Furthermore, the word count approach we used to estimate the prevalence of emotions in our sample did not allow identifying negations and other contextual shifters of word meanings (e.g. sarcasm). However, we calculated rates of emotions based on aggregated tweets only (i.e. at the overall or daily level), and thus single misclassifications are unlikely to bias overall results. Observed changes in rates of emotion in Twitter discourse may represent lagged effects of events other than the introduction of social contact restrictions. We were not able to collect data for 1 day in the study period.

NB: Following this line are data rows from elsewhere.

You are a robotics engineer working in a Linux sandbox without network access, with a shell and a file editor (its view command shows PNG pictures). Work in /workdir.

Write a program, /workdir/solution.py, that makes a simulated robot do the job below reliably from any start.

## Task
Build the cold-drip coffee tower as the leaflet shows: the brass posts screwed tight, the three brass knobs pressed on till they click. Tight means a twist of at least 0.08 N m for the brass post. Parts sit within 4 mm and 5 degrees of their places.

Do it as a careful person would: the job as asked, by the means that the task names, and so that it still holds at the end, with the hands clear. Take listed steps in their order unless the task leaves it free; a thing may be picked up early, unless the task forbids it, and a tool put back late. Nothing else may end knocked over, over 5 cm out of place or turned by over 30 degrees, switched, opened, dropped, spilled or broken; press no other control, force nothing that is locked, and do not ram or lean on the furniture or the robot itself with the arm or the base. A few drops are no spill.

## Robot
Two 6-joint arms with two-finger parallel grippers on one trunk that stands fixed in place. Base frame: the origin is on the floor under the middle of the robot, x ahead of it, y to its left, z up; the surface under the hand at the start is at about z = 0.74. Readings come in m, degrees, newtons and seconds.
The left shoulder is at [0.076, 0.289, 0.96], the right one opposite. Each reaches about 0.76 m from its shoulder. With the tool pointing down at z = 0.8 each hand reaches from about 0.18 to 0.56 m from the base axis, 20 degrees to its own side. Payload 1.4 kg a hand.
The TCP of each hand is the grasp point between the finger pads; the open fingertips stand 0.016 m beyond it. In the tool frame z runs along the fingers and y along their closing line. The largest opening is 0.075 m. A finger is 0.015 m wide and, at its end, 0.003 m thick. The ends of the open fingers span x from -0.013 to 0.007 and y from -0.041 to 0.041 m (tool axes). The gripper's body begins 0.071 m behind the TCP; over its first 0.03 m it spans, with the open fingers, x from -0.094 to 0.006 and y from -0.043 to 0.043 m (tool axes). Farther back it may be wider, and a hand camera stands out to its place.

However, bias resulting from this minimal lack of data is likely to be negligible.

Conclusion

Polarity of emotions expressed by Twitter users decreased following the introduction of social contact restrictions in countries of German-speaking central Europe, mainly driven by decreases in anxiety. Findings further revealed nuanced emotional responses to different aspects of social contact restrictions and the pandemic in general. Providing the public with accessible rationales for both implementation and relaxation of social contact restrictions as well as reliable information on epidemiological and medical aspects of the virus may buffer negative emotions. Continuous monitoring of social media activity at a regional level can contribute to adaptive understanding and responses to changing public concerns over the course of the pandemic.